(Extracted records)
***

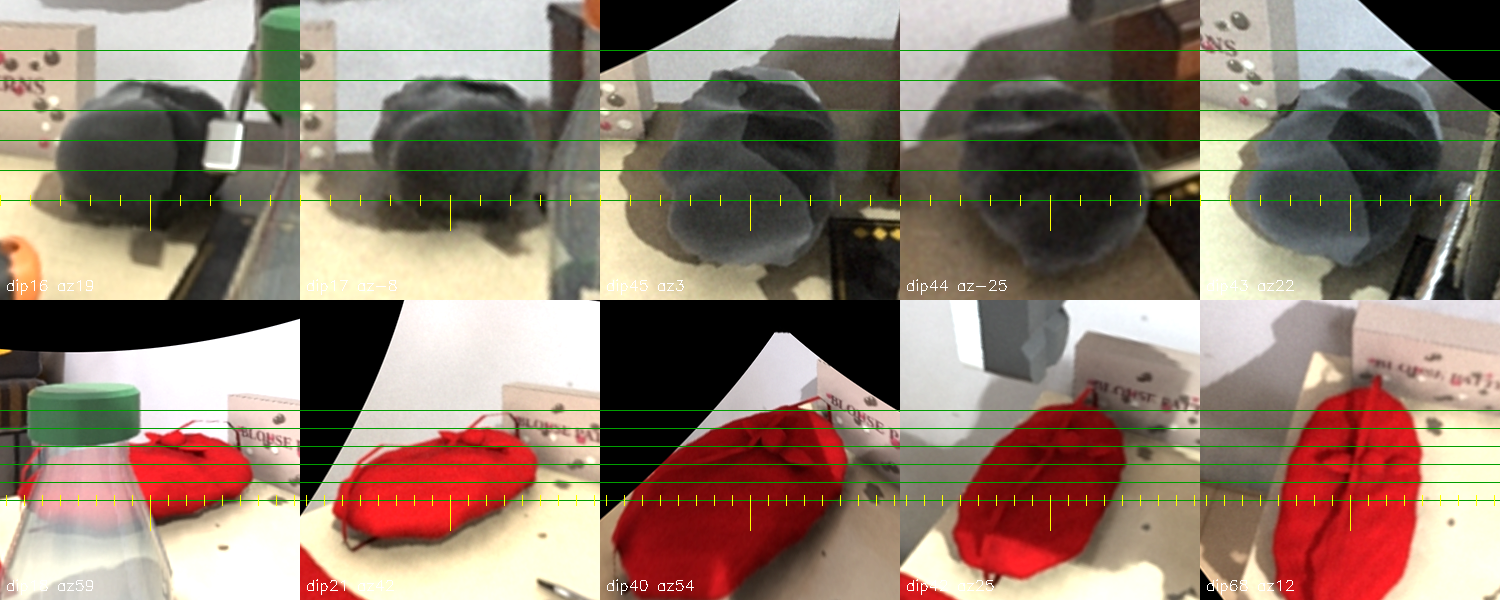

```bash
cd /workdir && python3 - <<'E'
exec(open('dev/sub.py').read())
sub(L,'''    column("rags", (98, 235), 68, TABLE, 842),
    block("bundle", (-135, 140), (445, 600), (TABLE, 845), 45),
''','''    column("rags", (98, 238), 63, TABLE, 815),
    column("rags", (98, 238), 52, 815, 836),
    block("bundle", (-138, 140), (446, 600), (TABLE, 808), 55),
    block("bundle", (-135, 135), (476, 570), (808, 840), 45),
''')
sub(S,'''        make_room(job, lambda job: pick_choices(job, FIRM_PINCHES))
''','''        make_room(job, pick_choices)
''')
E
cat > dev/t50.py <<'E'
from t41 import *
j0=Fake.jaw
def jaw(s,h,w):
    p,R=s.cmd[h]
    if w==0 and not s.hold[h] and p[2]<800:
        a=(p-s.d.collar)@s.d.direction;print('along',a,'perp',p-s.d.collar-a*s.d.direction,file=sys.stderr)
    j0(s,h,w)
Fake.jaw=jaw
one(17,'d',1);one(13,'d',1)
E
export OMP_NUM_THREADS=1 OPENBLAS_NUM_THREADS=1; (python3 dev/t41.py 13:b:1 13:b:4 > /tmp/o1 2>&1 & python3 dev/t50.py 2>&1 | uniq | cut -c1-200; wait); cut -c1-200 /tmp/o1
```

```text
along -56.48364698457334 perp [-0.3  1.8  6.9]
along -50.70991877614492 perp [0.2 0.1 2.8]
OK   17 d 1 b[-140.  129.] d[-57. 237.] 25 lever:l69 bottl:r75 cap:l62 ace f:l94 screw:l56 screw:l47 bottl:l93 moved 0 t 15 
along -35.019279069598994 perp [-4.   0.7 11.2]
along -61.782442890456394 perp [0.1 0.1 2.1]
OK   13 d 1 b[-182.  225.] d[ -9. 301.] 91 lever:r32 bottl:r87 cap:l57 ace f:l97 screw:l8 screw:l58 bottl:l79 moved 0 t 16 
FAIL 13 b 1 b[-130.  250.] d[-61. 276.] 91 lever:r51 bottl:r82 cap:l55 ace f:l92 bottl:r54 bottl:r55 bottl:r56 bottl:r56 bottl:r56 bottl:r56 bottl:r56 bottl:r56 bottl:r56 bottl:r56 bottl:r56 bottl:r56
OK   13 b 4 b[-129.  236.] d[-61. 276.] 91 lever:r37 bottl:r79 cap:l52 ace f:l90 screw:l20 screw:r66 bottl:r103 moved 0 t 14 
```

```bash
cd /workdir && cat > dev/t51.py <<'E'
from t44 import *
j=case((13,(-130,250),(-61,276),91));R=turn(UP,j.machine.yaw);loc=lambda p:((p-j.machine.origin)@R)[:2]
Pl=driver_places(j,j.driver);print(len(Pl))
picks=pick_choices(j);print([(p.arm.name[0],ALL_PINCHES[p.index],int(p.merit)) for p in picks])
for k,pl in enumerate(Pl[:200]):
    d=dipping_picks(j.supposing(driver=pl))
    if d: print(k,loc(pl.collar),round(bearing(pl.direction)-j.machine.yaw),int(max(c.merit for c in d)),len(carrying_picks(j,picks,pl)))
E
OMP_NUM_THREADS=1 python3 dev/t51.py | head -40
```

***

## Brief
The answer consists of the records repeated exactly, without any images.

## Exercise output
```bash
cd /workdir && python3 - <<'E'
exec(open('dev/sub.py').read())
sub(L,'''    column("rags", (98, 235), 68, TABLE, 842),
    block("bundle", (-135, 140), (445, 600), (TABLE, 845), 45),
''','''    column("rags", (98, 238), 63, TABLE, 815),
    column("rags", (98, 238), 52, 815, 836),
    block("bundle", (-138, 140), (446, 600), (TABLE, 808), 55),
    block("bundle", (-135, 135), (476, 570), (808, 840), 45),
''')
sub(S,'''        make_room(job, lambda job: pick_choices(job, FIRM_PINCHES))
''','''        make_room(job, pick_choices)
''')
E
cat > dev/t50.py <<'E'
from t41 import *
j0=Fake.jaw
def jaw(s,h,w):
    p,R=s.cmd[h]
    if w==0 and not s.hold[h] and p[2]<800:
        a=(p-s.d.collar)@s.d.direction;print('along',a,'perp',p-s.d.collar-a*s.d.direction,file=sys.stderr)
    j0(s,h,w)
Fake.jaw=jaw
one(17,'d',1);one(13,'d',1)
E
export OMP_NUM_THREADS=1 OPENBLAS_NUM_THREADS=1; (python3 dev/t41.py 13:b:1 13:b:4 > /tmp/o1 2>&1 & python3 dev/t50.py 2>&1 | uniq | cut -c1-200; wait); cut -c1-200 /tmp/o1
```

```text
along -56.48364698457334 perp [-0.3  1.8  6.9]
along -50.70991877614492 perp [0.2 0.1 2.8]
OK   17 d 1 b[-140.  129.] d[-57. 237.] 25 lever:l69 bottl:r75 cap:l62 ace f:l94 screw:l56 screw:l47 bottl:l93 moved 0 t 15 
along -35.019279069598994 perp [-4.   0.7 11.2]
along -61.782442890456394 perp [0.1 0.1 2.1]
OK   13 d 1 b[-182.  225.] d[ -9. 301.] 91 lever:r32 bottl:r87 cap:l57 ace f:l97 screw:l8 screw:l58 bottl:l79 moved 0 t 16 
FAIL 13 b 1 b[-130.  250.] d[-61. 276.] 91 lever:r51 bottl:r82 cap:l55 ace f:l92 bottl:r54 bottl:r55 bottl:r56 bottl:r56 bottl:r56 bottl:r56 bottl:r56 bottl:r56 bottl:r56 bottl:r56 bottl:r56 bottl:r56
OK   13 b 4 b[-129.  236.] d[-61. 276.] 91 lever:r37 bottl:r79 cap:l52 ace f:l90 screw:l20 screw:r66 bottl:r103 moved 0 t 14 
```

```bash
cd /workdir && cat > dev/t51.py <<'E'
from t44 import *
j=case((13,(-130,250),(-61,276),91));R=turn(UP,j.machine.yaw);loc=lambda p:((p-j.machine.origin)@R)[:2]
Pl=driver_places(j,j.driver);print(len(Pl))
picks=pick_choices(j);print([(p.arm.name[0],ALL_PINCHES[p.index],int(p.merit)) for p in picks])
for k,pl in enumerate(Pl[:200]):
    d=dipping_picks(j.supposing(driver=pl))
    if d: print(k,loc(pl.collar),round(bearing(pl.direction)-j.machine.yaw),int(max(c.merit for c in d)),len(carrying_picks(j,picks,pl)))
E
OMP_NUM_THREADS=1 python3 dev/t51.py | head -40
```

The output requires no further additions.